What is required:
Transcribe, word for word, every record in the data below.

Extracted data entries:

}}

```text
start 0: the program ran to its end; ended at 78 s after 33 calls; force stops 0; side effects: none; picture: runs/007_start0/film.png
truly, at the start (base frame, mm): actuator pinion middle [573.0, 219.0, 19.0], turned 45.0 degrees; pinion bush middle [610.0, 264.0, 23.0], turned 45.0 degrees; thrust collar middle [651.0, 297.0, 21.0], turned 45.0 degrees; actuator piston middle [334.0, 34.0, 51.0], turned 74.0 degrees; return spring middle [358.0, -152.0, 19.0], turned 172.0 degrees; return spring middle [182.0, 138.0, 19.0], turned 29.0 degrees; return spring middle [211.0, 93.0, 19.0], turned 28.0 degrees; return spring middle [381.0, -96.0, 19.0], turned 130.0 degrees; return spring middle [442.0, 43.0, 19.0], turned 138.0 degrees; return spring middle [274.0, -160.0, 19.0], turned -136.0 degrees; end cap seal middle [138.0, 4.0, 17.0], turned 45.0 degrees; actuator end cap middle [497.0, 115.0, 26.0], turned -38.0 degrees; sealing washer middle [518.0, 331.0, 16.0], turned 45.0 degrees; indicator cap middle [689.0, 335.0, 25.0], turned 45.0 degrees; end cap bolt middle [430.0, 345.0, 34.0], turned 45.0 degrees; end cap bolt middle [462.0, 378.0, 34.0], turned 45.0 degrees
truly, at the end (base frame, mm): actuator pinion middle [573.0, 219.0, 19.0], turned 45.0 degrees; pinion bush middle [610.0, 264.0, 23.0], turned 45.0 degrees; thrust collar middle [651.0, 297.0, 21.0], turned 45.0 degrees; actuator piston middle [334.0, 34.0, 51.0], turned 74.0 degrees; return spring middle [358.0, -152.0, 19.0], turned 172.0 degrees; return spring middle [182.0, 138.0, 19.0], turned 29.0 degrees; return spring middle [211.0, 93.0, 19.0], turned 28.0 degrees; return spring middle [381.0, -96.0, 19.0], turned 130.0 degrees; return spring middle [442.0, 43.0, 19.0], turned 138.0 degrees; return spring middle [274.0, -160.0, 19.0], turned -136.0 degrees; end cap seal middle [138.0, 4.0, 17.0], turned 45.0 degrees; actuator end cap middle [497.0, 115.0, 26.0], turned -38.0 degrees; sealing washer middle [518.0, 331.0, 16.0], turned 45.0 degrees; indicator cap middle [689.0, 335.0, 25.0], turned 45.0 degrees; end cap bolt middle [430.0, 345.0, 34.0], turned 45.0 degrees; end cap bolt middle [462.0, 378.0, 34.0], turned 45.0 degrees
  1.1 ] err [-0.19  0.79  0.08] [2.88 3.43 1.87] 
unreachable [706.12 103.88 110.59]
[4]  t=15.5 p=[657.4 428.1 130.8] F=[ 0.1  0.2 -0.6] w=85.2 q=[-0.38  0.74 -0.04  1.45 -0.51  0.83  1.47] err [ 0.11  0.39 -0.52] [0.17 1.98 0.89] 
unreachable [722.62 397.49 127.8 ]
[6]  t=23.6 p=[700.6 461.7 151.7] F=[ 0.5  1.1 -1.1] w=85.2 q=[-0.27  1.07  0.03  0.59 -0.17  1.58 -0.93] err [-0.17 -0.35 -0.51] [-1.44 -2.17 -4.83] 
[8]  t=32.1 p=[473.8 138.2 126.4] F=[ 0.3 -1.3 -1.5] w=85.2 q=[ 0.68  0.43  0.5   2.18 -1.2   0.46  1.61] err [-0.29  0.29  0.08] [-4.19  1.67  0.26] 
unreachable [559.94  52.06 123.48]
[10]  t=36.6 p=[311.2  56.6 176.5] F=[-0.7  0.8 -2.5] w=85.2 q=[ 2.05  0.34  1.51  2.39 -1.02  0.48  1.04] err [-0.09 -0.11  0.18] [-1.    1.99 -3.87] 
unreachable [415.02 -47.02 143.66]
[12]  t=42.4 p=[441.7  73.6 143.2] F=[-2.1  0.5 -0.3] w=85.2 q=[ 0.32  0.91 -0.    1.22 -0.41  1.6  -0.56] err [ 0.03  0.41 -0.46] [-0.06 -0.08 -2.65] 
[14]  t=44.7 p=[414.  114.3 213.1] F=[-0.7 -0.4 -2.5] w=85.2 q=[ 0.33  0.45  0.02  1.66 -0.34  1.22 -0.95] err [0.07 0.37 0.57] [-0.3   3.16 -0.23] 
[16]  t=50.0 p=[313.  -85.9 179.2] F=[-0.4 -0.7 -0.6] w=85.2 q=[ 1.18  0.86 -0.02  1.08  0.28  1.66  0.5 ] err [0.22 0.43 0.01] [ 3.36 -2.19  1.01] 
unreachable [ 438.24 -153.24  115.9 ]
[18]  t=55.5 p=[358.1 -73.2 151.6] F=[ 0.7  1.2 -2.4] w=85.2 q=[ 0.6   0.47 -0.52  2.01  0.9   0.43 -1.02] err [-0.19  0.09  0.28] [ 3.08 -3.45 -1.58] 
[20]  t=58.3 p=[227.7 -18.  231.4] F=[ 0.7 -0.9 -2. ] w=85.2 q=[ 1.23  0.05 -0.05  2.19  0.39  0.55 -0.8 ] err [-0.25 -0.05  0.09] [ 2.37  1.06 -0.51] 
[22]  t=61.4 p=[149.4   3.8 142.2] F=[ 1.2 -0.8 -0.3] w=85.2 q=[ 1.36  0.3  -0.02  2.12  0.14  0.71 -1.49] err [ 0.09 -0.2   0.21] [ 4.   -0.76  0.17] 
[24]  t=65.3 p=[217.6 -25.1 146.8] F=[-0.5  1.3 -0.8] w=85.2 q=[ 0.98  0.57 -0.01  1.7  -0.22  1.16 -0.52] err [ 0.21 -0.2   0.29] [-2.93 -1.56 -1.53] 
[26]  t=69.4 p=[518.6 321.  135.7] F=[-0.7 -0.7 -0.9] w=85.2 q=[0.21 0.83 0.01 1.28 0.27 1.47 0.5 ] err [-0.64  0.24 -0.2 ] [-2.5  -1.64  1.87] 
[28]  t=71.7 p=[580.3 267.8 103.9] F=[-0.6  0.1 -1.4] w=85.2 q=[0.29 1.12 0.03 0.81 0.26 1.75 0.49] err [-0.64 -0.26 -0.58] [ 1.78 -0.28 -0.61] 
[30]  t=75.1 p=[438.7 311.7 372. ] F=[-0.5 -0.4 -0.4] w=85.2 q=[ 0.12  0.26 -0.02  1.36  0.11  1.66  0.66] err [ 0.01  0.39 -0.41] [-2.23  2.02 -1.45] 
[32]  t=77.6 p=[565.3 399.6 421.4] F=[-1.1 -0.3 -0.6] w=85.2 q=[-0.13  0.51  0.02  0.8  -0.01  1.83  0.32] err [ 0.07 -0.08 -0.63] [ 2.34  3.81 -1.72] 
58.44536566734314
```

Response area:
}}

```text
start 0: the program ran to its end; ended at 78 s after 33 calls; force stops 0; side effects: none; picture: runs/007_start0/film.png
truly, at the start (base frame, mm): actuator pinion middle [573.0, 219.0, 19.0], turned 45.0 degrees; pinion bush middle [610.0, 264.0, 23.0], turned 45.0 degrees; thrust collar middle [651.0, 297.0, 21.0], turned 45.0 degrees; actuator piston middle [334.0, 34.0, 51.0], turned 74.0 degrees; return spring middle [358.0, -152.0, 19.0], turned 172.0 degrees; return spring middle [182.0, 138.0, 19.0], turned 29.0 degrees; return spring middle [211.0, 93.0, 19.0], turned 28.0 degrees; return spring middle [381.0, -96.0, 19.0], turned 130.0 degrees; return spring middle [442.0, 43.0, 19.0], turned 138.0 degrees; return spring middle [274.0, -160.0, 19.0], turned -136.0 degrees; end cap seal middle [138.0, 4.0, 17.0], turned 45.0 degrees; actuator end cap middle [497.0, 115.0, 26.0], turned -38.0 degrees; sealing washer middle [518.0, 331.0, 16.0], turned 45.0 degrees; indicator cap middle [689.0, 335.0, 25.0], turned 45.0 degrees; end cap bolt middle [430.0, 345.0, 34.0], turned 45.0 degrees; end cap bolt middle [462.0, 378.0, 34.0], turned 45.0 degrees
truly, at the end (base frame, mm): actuator pinion middle [573.0, 219.0, 19.0], turned 45.0 degrees; pinion bush middle [610.0, 264.0, 23.0], turned 45.0 degrees; thrust collar middle [651.0, 297.0, 21.0], turned 45.0 degrees; actuator piston middle [334.0, 34.0, 51.0], turned 74.0 degrees; return spring middle [358.0, -152.0, 19.0], turned 172.0 degrees; return spring middle [182.0, 138.0, 19.0], turned 29.0 degrees; return spring middle [211.0, 93.0, 19.0], turned 28.0 degrees; return spring middle [381.0, -96.0, 19.0], turned 130.0 degrees; return spring middle [442.0, 43.0, 19.0], turned 138.0 degrees; return spring middle [274.0, -160.0, 19.0], turned -136.0 degrees; end cap seal middle [138.0, 4.0, 17.0], turned 45.0 degrees; actuator end cap middle [497.0, 115.0, 26.0], turned -38.0 degrees; sealing washer middle [518.0, 331.0, 16.0], turned 45.0 degrees; indicator cap middle [689.0, 335.0, 25.0], turned 45.0 degrees; end cap bolt middle [430.0, 345.0, 34.0], turned 45.0 degrees; end cap bolt middle [462.0, 378.0, 34.0], turned 45.0 degrees
  1.1 ] err [-0.19  0.79  0.08] [2.88 3.43 1.87] 
unreachable [706.12 103.88 110.59]
[4]  t=15.5 p=[657.4 428.1 130.8] F=[ 0.1  0.2 -0.6] w=85.2 q=[-0.38  0.74 -0.04  1.45 -0.51  0.83  1.47] err [ 0.11  0.39 -0.52] [0.17 1.98 0.89] 
unreachable [722.62 397.49 127.8 ]
[6]  t=23.6 p=[700.6 461.7 151.7] F=[ 0.5  1.1 -1.1] w=85.2 q=[-0.27  1.07  0.03  0.59 -0.17  1.58 -0.93] err [-0.17 -0.35 -0.51] [-1.44 -2.17 -4.83] 
[8]  t=32.1 p=[473.8 138.2 126.4] F=[ 0.3 -1.3 -1.5] w=85.2 q=[ 0.68  0.43  0.5   2.18 -1.2   0.46  1.61] err [-0.29  0.29  0.08] [-4.19  1.67  0.26] 
unreachable [559.94  52.06 123.48]
[10]  t=36.6 p=[311.2  56.6 176.5] F=[-0.7  0.8 -2.5] w=85.2 q=[ 2.05  0.34  1.51  2.39 -1.02  0.48  1.04] err [-0.09 -0.11  0.18] [-1.    1.99 -3.87] 
unreachable [415.02 -47.02 143.66]
[12]  t=42.4 p=[441.7  73.6 143.2] F=[-2.1  0.5 -0.3] w=85.2 q=[ 0.32  0.91 -0.    1.22 -0.41  1.6  -0.56] err [ 0.03  0.41 -0.46] [-0.06 -0.08 -2.65] 
[14]  t=44.7 p=[414.  114.3 213.1] F=[-0.7 -0.4 -2.5] w=85.2 q=[ 0.33  0.45  0.02  1.66 -0.34  1.22 -0.95] err [0.07 0.37 0.57] [-0.3   3.16 -0.23] 
[16]  t=50.0 p=[313.  -85.9 179.2] F=[-0.4 -0.7 -0.6] w=85.2 q=[ 1.18  0.86 -0.02  1.08  0.28  1.66  0.5 ] err [0.22 0.43 0.01] [ 3.36 -2.19  1.01] 
unreachable [ 438.24 -153.24  115.9 ]
[18]  t=55.5 p=[358.1 -73.2 151.6] F=[ 0.7  1.2 -2.4] w=85.2 q=[ 0.6   0.47 -0.52  2.01  0.9   0.43 -1.02] err [-0.19  0.09  0.28] [ 3.08 -3.45 -1.58] 
[20]  t=58.3 p=[227.7 -18.  231.4] F=[ 0.7 -0.9 -2. ] w=85.2 q=[ 1.23  0.05 -0.05  2.19  0.39  0.55 -0.8 ] err [-0.25 -0.05  0.09] [ 2.37  1.06 -0.51] 
[22]  t=61.4 p=[149.4   3.8 142.2] F=[ 1.2 -0.8 -0.3] w=85.2 q=[ 1.36  0.3  -0.02  2.12  0.14  0.71 -1.49] err [ 0.09 -0.2   0.21] [ 4.   -0.76  0.17] 
[24]  t=65.3 p=[217.6 -25.1 146.8] F=[-0.5  1.3 -0.8] w=85.2 q=[ 0.98  0.57 -0.01  1.7  -0.22  1.16 -0.52] err [ 0.21 -0.2   0.29] [-2.93 -1.56 -1.53] 
[26]  t=69.4 p=[518.6 321.  135.7] F=[-0.7 -0.7 -0.9] w=85.2 q=[0.21 0.83 0.01 1.28 0.27 1.47 0.5 ] err [-0.64  0.24 -0.2 ] [-2.5  -1.64  1.87] 
[28]  t=71.7 p=[580.3 267.8 103.9] F=[-0.6  0.1 -1.4] w=85.2 q=[0.29 1.12 0.03 0.81 0.26 1.75 0.49] err [-0.64 -0.26 -0.58] [ 1.78 -0.28 -0.61] 
[30]  t=75.1 p=[438.7 311.7 372. ] F=[-0.5 -0.4 -0.4] w=85.2 q=[ 0.12  0.26 -0.02  1.36  0.11  1.66  0.66] err [ 0.01  0.39 -0.41] [-2.23  2.02 -1.45] 
[32]  t=77.6 p=[565.3 399.6 421.4] F=[-1.1 -0.3 -0.6] w=85.2 q=[-0.13  0.51  0.02  0.8  -0.01  1.83  0.32] err [ 0.07 -0.08 -0.63] [ 2.34  3.81 -1.72] 
58.44536566734314
```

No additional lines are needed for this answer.